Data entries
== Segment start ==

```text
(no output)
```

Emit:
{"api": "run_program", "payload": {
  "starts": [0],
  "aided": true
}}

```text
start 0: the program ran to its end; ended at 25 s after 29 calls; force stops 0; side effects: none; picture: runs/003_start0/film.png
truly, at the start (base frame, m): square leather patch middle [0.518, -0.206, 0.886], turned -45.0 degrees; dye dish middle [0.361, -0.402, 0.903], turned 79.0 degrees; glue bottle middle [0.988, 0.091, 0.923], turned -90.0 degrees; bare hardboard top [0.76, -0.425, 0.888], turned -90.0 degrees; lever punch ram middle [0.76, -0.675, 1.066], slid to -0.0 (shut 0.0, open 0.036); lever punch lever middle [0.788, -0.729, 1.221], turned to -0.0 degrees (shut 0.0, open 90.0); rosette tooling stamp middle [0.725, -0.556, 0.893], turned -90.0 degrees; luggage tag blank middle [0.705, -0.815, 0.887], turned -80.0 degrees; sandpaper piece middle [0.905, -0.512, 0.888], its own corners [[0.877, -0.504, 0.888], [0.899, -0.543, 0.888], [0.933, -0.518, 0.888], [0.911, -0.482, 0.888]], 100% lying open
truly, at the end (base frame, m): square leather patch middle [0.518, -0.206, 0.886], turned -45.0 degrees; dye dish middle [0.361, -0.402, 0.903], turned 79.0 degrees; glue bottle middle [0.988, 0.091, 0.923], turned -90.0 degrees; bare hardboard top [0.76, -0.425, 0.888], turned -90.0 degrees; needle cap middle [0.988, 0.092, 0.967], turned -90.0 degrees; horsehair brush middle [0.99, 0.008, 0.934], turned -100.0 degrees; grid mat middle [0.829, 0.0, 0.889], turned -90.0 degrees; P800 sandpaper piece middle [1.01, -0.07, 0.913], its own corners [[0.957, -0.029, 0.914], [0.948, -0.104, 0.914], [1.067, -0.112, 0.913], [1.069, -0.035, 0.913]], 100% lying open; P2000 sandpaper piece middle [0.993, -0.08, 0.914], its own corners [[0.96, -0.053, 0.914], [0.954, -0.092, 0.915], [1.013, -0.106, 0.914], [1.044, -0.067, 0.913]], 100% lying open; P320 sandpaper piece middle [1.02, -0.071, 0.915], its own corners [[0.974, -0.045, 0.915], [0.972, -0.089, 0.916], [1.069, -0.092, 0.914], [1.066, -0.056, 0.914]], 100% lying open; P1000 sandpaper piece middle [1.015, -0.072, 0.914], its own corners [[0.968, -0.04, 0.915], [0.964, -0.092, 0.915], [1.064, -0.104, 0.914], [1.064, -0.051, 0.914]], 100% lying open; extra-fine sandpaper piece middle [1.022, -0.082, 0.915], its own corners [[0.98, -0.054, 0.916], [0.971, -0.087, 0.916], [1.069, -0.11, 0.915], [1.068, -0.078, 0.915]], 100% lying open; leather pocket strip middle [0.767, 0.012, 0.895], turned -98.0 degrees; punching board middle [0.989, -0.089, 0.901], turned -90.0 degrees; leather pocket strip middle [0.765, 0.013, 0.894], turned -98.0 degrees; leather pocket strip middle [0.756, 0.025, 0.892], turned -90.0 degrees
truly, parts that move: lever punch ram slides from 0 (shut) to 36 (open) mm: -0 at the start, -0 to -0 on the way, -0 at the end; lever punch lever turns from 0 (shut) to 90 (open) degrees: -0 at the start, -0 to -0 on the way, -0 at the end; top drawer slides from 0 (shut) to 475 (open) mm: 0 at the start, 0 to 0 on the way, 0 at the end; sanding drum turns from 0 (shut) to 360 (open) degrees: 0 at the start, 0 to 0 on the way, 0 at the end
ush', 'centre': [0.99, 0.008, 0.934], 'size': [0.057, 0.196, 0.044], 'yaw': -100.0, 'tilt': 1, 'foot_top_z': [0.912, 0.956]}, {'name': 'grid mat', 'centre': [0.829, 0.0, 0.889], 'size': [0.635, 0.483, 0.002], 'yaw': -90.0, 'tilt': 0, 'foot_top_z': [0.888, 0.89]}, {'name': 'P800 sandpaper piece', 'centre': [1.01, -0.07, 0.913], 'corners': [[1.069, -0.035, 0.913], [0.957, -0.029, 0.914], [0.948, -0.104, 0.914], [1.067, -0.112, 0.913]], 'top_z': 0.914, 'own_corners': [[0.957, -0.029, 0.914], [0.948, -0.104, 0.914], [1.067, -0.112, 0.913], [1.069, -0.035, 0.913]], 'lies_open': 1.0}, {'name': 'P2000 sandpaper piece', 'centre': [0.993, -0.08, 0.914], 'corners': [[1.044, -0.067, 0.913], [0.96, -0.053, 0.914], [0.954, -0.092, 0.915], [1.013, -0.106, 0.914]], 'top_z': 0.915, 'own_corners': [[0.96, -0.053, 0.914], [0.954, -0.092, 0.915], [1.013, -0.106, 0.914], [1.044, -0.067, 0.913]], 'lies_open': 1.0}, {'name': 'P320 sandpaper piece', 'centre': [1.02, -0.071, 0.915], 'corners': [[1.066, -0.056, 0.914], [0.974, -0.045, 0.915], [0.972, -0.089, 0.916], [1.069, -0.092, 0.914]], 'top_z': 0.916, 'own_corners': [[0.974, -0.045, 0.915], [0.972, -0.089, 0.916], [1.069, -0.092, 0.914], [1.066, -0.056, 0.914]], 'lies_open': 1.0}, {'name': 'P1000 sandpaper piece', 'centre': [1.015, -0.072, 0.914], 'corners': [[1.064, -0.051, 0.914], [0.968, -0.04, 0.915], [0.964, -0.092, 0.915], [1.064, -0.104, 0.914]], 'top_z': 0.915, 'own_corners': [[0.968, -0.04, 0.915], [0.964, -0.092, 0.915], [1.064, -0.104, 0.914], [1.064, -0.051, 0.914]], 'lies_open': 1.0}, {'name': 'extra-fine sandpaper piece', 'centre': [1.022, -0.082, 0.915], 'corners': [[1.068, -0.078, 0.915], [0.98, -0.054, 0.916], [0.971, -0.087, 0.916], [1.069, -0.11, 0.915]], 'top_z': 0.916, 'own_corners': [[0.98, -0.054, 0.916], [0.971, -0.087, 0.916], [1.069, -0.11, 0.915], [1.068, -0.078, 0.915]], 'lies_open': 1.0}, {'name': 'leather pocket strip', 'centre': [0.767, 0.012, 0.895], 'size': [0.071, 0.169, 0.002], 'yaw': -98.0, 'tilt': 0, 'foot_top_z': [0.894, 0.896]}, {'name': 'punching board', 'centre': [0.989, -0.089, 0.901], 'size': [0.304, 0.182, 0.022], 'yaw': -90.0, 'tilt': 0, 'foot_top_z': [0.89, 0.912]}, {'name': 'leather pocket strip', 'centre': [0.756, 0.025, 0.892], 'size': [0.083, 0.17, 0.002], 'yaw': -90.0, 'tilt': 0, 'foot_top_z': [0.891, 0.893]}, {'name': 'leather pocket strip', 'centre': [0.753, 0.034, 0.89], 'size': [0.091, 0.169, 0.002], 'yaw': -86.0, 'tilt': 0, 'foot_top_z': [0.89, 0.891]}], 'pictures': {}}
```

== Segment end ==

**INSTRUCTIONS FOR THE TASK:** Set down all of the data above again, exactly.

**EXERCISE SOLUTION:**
```text
(no output)
```

Emit:
{"api": "run_program", "payload": {
  "starts": [0],
  "aided": true
}}

```text
start 0: the program ran to its end; ended at 25 s after 29 calls; force stops 0; side effects: none; picture: runs/003_start0/film.png
truly, at the start (base frame, m): square leather patch middle [0.518, -0.206, 0.886], turned -45.0 degrees; dye dish middle [0.361, -0.402, 0.903], turned 79.0 degrees; glue bottle middle [0.988, 0.091, 0.923], turned -90.0 degrees; bare hardboard top [0.76, -0.425, 0.888], turned -90.0 degrees; lever punch ram middle [0.76, -0.675, 1.066], slid to -0.0 (shut 0.0, open 0.036); lever punch lever middle [0.788, -0.729, 1.221], turned to -0.0 degrees (shut 0.0, open 90.0); rosette tooling stamp middle [0.725, -0.556, 0.893], turned -90.0 degrees; luggage tag blank middle [0.705, -0.815, 0.887], turned -80.0 degrees; sandpaper piece middle [0.905, -0.512, 0.888], its own corners [[0.877, -0.504, 0.888], [0.899, -0.543, 0.888], [0.933, -0.518, 0.888], [0.911, -0.482, 0.888]], 100% lying open
truly, at the end (base frame, m): square leather patch middle [0.518, -0.206, 0.886], turned -45.0 degrees; dye dish middle [0.361, -0.402, 0.903], turned 79.0 degrees; glue bottle middle [0.988, 0.091, 0.923], turned -90.0 degrees; bare hardboard top [0.76, -0.425, 0.888], turned -90.0 degrees; needle cap middle [0.988, 0.092, 0.967], turned -90.0 degrees; horsehair brush middle [0.99, 0.008, 0.934], turned -100.0 degrees; grid mat middle [0.829, 0.0, 0.889], turned -90.0 degrees; P800 sandpaper piece middle [1.01, -0.07, 0.913], its own corners [[0.957, -0.029, 0.914], [0.948, -0.104, 0.914], [1.067, -0.112, 0.913], [1.069, -0.035, 0.913]], 100% lying open; P2000 sandpaper piece middle [0.993, -0.08, 0.914], its own corners [[0.96, -0.053, 0.914], [0.954, -0.092, 0.915], [1.013, -0.106, 0.914], [1.044, -0.067, 0.913]], 100% lying open; P320 sandpaper piece middle [1.02, -0.071, 0.915], its own corners [[0.974, -0.045, 0.915], [0.972, -0.089, 0.916], [1.069, -0.092, 0.914], [1.066, -0.056, 0.914]], 100% lying open; P1000 sandpaper piece middle [1.015, -0.072, 0.914], its own corners [[0.968, -0.04, 0.915], [0.964, -0.092, 0.915], [1.064, -0.104, 0.914], [1.064, -0.051, 0.914]], 100% lying open; extra-fine sandpaper piece middle [1.022, -0.082, 0.915], its own corners [[0.98, -0.054, 0.916], [0.971, -0.087, 0.916], [1.069, -0.11, 0.915], [1.068, -0.078, 0.915]], 100% lying open; leather pocket strip middle [0.767, 0.012, 0.895], turned -98.0 degrees; punching board middle [0.989, -0.089, 0.901], turned -90.0 degrees; leather pocket strip middle [0.765, 0.013, 0.894], turned -98.0 degrees; leather pocket strip middle [0.756, 0.025, 0.892], turned -90.0 degrees
truly, parts that move: lever punch ram slides from 0 (shut) to 36 (open) mm: -0 at the start, -0 to -0 on the way, -0 at the end; lever punch lever turns from 0 (shut) to 90 (open) degrees: -0 at the start, -0 to -0 on the way, -0 at the end; top drawer slides from 0 (shut) to 475 (open) mm: 0 at the start, 0 to 0 on the way, 0 at the end; sanding drum turns from 0 (shut) to 360 (open) degrees: 0 at the start, 0 to 0 on the way, 0 at the end
ush', 'centre': [0.99, 0.008, 0.934], 'size': [0.057, 0.196, 0.044], 'yaw': -100.0, 'tilt': 1, 'foot_top_z': [0.912, 0.956]}, {'name': 'grid mat', 'centre': [0.829, 0.0, 0.889], 'size': [0.635, 0.483, 0.002], 'yaw': -90.0, 'tilt': 0, 'foot_top_z': [0.888, 0.89]}, {'name': 'P800 sandpaper piece', 'centre': [1.01, -0.07, 0.913], 'corners': [[1.069, -0.035, 0.913], [0.957, -0.029, 0.914], [0.948, -0.104, 0.914], [1.067, -0.112, 0.913]], 'top_z': 0.914, 'own_corners': [[0.957, -0.029, 0.914], [0.948, -0.104, 0.914], [1.067, -0.112, 0.913], [1.069, -0.035, 0.913]], 'lies_open': 1.0}, {'name': 'P2000 sandpaper piece', 'centre': [0.993, -0.08, 0.914], 'corners': [[1.044, -0.067, 0.913], [0.96, -0.053, 0.914], [0.954, -0.092, 0.915], [1.013, -0.106, 0.914]], 'top_z': 0.915, 'own_corners': [[0.96, -0.053, 0.914], [0.954, -0.092, 0.915], [1.013, -0.106, 0.914], [1.044, -0.067, 0.913]], 'lies_open': 1.0}, {'name': 'P320 sandpaper piece', 'centre': [1.02, -0.071, 0.915], 'corners': [[1.066, -0.056, 0.914], [0.974, -0.045, 0.915], [0.972, -0.089, 0.916], [1.069, -0.092, 0.914]], 'top_z': 0.916, 'own_corners': [[0.974, -0.045, 0.915], [0.972, -0.089, 0.916], [1.069, -0.092, 0.914], [1.066, -0.056, 0.914]], 'lies_open': 1.0}, {'name': 'P1000 sandpaper piece', 'centre': [1.015, -0.072, 0.914], 'corners': [[1.064, -0.051, 0.914], [0.968, -0.04, 0.915], [0.964, -0.092, 0.915], [1.064, -0.104, 0.914]], 'top_z': 0.915, 'own_corners': [[0.968, -0.04, 0.915], [0.964, -0.092, 0.915], [1.064, -0.104, 0.914], [1.064, -0.051, 0.914]], 'lies_open': 1.0}, {'name': 'extra-fine sandpaper piece', 'centre': [1.022, -0.082, 0.915], 'corners': [[1.068, -0.078, 0.915], [0.98, -0.054, 0.916], [0.971, -0.087, 0.916], [1.069, -0.11, 0.915]], 'top_z': 0.916, 'own_corners': [[0.98, -0.054, 0.916], [0.971, -0.087, 0.916], [1.069, -0.11, 0.915], [1.068, -0.078, 0.915]], 'lies_open': 1.0}, {'name': 'leather pocket strip', 'centre': [0.767, 0.012, 0.895], 'size': [0.071, 0.169, 0.002], 'yaw': -98.0, 'tilt': 0, 'foot_top_z': [0.894, 0.896]}, {'name': 'punching board', 'centre': [0.989, -0.089, 0.901], 'size': [0.304, 0.182, 0.022], 'yaw': -90.0, 'tilt': 0, 'foot_top_z': [0.89, 0.912]}, {'name': 'leather pocket strip', 'centre': [0.756, 0.025, 0.892], 'size': [0.083, 0.17, 0.002], 'yaw': -90.0, 'tilt': 0, 'foot_top_z': [0.891, 0.893]}, {'name': 'leather pocket strip', 'centre': [0.753, 0.034, 0.89], 'size': [0.091, 0.169, 0.002], 'yaw': -86.0, 'tilt': 0, 'foot_top_z': [0.89, 0.891]}], 'pictures': {}}
```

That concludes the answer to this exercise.